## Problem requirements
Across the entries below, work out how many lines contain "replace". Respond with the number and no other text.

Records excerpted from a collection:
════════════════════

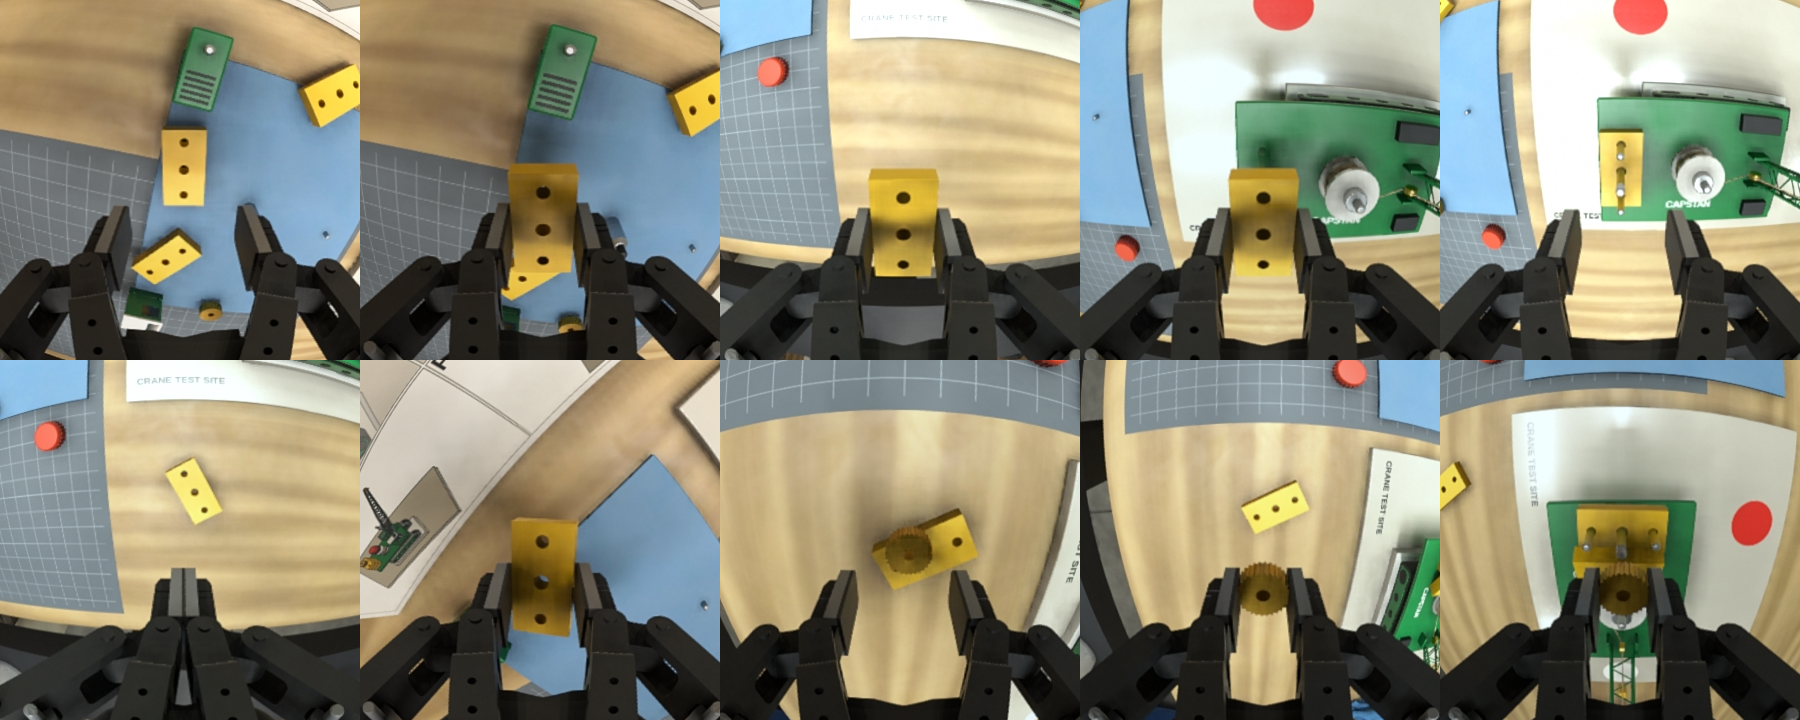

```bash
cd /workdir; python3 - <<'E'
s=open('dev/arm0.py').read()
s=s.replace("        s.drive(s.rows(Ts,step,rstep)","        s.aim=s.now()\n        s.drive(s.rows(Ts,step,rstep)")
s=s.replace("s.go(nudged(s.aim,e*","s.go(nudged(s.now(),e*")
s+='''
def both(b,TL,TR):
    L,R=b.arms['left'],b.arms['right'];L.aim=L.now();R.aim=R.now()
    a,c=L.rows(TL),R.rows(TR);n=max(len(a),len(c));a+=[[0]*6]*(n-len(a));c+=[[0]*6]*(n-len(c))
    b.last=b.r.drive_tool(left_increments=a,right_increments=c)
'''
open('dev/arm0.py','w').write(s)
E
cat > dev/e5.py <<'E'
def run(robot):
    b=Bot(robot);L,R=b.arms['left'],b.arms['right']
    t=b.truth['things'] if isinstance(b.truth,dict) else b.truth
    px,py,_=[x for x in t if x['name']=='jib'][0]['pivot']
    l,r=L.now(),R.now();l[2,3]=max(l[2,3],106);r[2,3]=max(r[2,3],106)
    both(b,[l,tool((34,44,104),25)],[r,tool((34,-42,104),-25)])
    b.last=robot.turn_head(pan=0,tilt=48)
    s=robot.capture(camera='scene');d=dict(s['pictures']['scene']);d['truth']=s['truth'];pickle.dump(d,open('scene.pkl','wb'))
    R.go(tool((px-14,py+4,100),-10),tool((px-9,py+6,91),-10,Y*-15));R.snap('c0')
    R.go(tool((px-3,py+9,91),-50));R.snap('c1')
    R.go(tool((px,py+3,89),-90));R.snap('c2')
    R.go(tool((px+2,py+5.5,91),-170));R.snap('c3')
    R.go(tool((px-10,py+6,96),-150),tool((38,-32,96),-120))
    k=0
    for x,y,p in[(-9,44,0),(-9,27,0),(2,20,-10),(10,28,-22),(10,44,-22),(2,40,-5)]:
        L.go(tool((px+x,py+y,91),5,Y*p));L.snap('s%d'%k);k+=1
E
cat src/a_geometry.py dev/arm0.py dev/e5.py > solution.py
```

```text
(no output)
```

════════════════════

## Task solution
2